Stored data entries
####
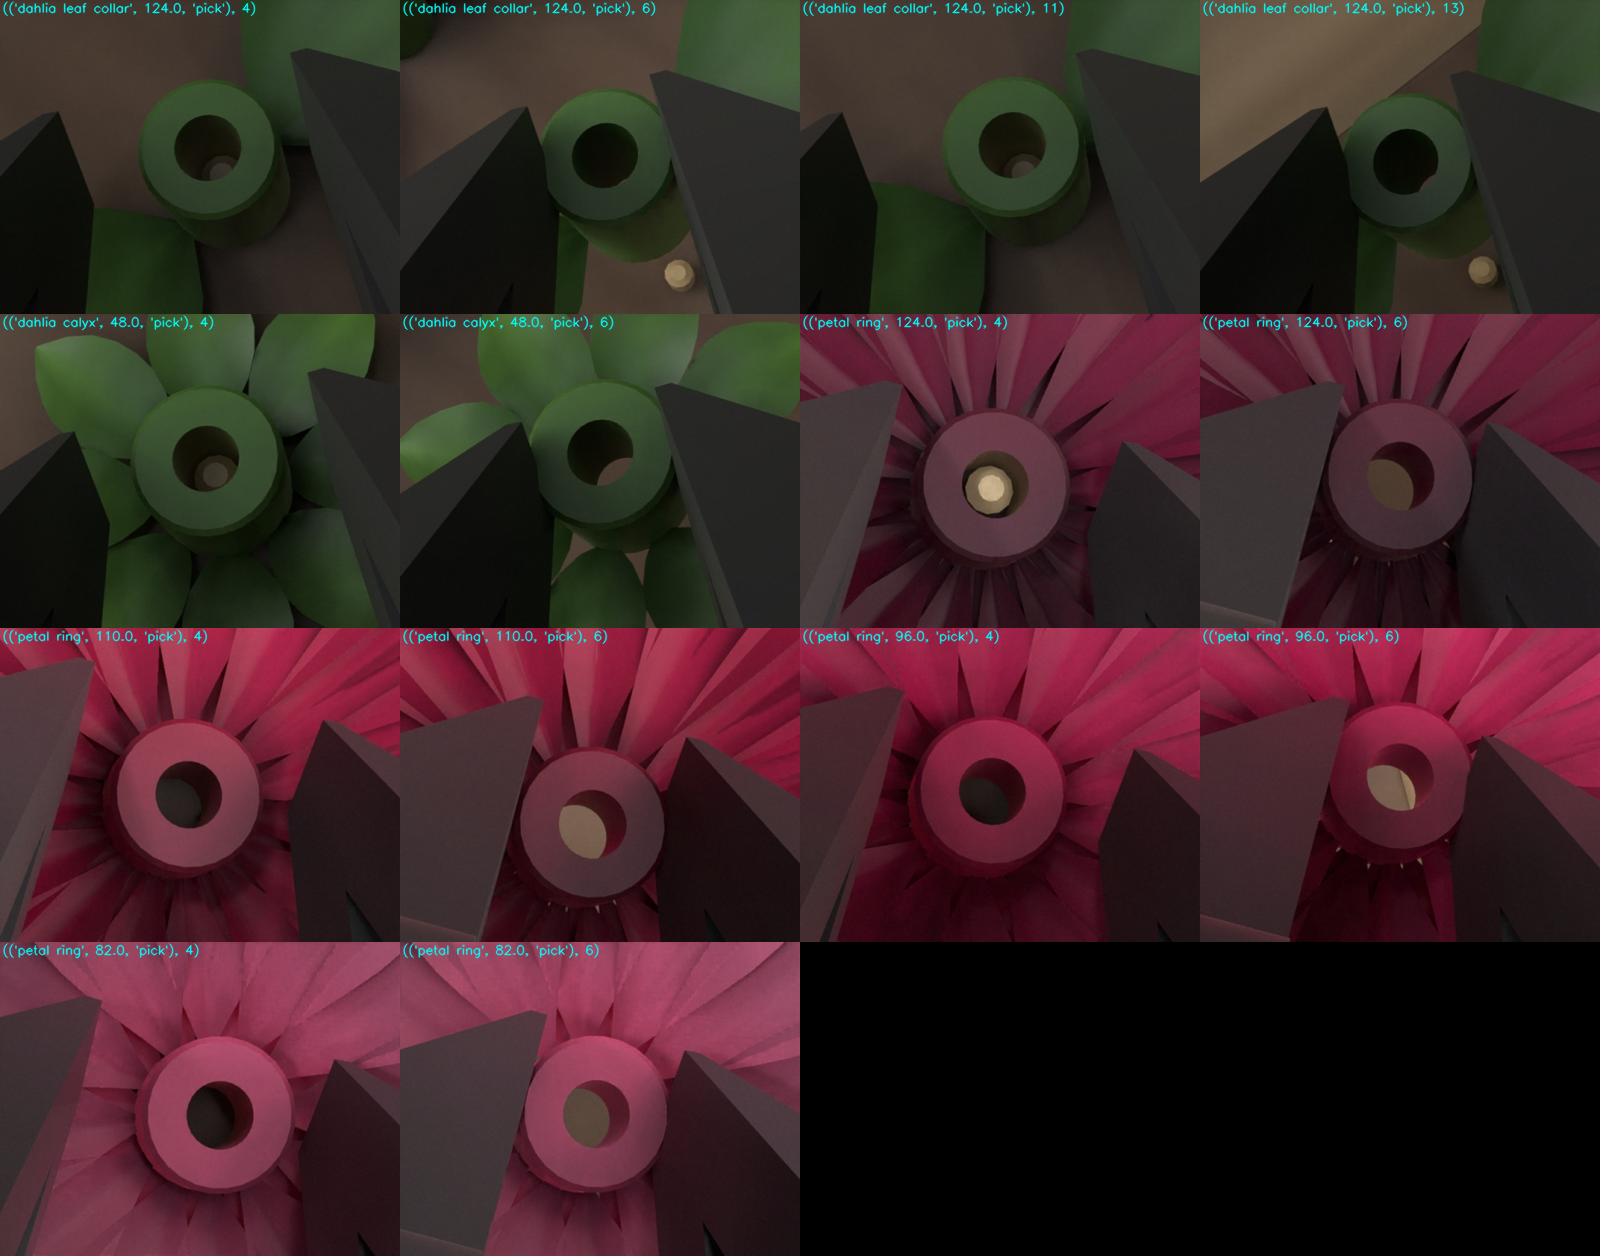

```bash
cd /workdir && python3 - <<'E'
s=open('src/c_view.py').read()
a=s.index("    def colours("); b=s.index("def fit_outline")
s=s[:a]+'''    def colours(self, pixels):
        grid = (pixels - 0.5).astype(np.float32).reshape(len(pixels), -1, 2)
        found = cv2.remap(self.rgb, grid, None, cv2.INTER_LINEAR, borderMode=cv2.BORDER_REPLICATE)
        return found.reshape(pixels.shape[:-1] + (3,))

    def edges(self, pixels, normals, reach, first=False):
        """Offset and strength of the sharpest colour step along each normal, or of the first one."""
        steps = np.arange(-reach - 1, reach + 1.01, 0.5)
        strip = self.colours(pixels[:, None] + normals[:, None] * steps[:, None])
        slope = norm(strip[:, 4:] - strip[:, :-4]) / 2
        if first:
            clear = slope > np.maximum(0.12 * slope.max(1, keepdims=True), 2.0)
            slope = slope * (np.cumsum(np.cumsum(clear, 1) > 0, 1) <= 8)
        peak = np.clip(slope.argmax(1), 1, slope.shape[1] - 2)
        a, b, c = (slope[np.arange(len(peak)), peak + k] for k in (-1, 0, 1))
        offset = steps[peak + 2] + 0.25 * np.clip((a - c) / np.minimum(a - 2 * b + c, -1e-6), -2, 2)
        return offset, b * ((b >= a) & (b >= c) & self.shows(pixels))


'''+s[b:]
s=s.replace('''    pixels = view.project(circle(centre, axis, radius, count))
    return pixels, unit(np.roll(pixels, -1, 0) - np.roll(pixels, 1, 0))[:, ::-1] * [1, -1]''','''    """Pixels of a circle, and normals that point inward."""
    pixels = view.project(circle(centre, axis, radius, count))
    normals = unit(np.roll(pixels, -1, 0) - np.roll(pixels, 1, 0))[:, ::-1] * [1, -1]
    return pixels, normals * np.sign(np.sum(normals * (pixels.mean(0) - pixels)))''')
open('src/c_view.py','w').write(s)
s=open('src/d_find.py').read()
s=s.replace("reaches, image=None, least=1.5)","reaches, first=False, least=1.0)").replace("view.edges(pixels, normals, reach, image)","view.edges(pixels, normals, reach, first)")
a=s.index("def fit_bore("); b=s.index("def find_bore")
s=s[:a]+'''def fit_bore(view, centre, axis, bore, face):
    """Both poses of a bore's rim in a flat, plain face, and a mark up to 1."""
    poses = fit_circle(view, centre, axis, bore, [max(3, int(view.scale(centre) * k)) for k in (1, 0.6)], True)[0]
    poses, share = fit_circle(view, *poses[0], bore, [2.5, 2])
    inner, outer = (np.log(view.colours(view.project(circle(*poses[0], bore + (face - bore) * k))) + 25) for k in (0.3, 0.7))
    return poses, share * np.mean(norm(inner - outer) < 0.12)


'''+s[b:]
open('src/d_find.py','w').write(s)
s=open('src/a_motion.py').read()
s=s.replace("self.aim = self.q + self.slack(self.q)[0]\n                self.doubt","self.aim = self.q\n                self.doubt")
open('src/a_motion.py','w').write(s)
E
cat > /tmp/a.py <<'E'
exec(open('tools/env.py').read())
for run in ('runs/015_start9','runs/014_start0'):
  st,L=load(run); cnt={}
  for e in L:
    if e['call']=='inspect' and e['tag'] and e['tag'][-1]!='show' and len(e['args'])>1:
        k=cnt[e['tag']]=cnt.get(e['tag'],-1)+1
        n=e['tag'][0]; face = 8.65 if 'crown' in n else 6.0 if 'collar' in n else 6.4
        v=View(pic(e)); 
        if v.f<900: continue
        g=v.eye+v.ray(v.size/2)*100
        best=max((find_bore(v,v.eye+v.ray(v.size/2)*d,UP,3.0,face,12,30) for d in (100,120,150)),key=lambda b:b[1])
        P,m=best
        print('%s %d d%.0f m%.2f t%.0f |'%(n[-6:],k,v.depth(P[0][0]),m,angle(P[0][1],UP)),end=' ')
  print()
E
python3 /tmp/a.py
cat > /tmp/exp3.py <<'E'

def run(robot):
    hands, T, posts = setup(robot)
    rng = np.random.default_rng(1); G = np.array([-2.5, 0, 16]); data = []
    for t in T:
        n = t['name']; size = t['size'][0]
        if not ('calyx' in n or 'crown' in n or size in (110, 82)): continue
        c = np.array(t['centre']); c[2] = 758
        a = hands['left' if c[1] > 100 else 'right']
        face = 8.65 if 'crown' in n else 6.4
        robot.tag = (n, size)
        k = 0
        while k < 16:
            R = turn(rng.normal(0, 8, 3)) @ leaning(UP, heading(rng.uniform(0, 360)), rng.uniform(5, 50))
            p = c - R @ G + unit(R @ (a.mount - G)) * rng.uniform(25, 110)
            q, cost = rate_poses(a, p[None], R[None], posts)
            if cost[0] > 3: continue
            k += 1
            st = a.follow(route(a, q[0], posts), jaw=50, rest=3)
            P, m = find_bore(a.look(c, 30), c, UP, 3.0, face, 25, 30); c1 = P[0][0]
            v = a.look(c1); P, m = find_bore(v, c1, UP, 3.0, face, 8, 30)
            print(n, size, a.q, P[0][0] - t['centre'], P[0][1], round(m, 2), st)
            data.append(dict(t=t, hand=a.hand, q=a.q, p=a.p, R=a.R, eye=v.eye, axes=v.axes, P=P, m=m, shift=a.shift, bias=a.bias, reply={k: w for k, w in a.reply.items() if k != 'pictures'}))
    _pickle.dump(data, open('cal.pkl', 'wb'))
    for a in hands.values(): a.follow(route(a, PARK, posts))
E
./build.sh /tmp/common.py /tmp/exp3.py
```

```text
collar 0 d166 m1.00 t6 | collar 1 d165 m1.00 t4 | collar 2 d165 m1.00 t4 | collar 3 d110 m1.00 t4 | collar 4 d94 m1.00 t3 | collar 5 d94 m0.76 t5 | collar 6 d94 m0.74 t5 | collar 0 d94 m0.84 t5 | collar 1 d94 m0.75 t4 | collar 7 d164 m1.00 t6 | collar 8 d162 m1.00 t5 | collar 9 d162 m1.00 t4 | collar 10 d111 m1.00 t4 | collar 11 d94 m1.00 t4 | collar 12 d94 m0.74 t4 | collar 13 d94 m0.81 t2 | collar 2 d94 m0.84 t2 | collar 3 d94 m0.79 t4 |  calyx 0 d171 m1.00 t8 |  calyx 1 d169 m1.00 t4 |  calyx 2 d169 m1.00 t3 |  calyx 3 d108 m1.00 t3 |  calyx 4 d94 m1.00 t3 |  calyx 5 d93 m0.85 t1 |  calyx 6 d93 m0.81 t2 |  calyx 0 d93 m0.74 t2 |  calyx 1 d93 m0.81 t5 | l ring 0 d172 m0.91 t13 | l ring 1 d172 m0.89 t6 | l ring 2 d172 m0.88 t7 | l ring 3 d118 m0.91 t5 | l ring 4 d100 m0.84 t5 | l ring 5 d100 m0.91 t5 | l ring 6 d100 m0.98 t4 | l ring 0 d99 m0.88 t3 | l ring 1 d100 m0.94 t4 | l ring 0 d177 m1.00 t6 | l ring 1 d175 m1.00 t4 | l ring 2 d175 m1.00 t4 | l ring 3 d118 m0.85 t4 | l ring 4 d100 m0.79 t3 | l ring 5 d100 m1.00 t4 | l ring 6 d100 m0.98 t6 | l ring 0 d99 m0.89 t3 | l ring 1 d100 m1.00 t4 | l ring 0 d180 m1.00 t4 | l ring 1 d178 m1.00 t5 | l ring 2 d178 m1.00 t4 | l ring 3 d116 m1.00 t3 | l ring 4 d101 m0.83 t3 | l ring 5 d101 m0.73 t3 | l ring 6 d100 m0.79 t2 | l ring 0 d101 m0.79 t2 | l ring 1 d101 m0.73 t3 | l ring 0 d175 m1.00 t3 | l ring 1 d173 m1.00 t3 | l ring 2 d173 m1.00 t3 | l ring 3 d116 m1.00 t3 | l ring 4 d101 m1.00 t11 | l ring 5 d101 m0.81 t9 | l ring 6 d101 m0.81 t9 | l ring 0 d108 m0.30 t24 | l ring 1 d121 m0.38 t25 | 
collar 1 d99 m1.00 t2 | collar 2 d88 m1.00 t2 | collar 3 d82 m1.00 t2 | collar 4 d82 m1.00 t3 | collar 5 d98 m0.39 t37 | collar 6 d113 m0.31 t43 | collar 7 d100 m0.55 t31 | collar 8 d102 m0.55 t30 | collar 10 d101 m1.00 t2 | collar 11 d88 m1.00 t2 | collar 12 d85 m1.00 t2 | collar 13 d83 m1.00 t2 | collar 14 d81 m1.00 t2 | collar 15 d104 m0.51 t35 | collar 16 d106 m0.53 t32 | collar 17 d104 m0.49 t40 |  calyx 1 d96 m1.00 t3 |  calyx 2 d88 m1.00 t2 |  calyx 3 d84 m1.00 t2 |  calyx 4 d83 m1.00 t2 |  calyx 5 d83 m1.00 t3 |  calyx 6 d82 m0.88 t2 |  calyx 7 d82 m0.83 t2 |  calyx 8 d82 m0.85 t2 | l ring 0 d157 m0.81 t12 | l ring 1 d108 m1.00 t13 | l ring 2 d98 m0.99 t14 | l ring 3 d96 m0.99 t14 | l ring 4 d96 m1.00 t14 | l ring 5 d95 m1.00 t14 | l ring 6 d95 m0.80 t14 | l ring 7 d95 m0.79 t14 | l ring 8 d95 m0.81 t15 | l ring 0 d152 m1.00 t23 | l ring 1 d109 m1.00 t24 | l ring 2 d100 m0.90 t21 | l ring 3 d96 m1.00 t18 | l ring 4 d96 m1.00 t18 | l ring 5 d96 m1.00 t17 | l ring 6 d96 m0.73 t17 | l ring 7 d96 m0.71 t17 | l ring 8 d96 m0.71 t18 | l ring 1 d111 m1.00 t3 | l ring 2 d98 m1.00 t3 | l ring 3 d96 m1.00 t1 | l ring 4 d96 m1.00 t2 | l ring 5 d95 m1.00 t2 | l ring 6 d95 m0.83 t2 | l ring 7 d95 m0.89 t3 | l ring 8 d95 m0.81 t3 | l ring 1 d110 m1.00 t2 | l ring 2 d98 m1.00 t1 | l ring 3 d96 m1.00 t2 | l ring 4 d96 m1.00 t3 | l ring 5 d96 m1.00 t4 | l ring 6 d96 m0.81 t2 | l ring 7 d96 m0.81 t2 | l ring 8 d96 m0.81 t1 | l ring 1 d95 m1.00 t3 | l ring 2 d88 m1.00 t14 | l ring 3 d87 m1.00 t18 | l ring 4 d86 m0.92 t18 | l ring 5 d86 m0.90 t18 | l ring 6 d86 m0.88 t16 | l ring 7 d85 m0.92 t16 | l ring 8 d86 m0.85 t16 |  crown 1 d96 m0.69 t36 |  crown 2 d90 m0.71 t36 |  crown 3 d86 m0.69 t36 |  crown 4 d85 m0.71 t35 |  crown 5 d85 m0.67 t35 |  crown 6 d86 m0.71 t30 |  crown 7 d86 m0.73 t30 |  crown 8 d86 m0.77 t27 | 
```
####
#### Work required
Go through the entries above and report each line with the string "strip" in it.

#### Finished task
        strip = self.colours(pixels[:, None] + normals[:, None] * steps[:, None])
        slope = norm(strip[:, 4:] - strip[:, :-4]) / 2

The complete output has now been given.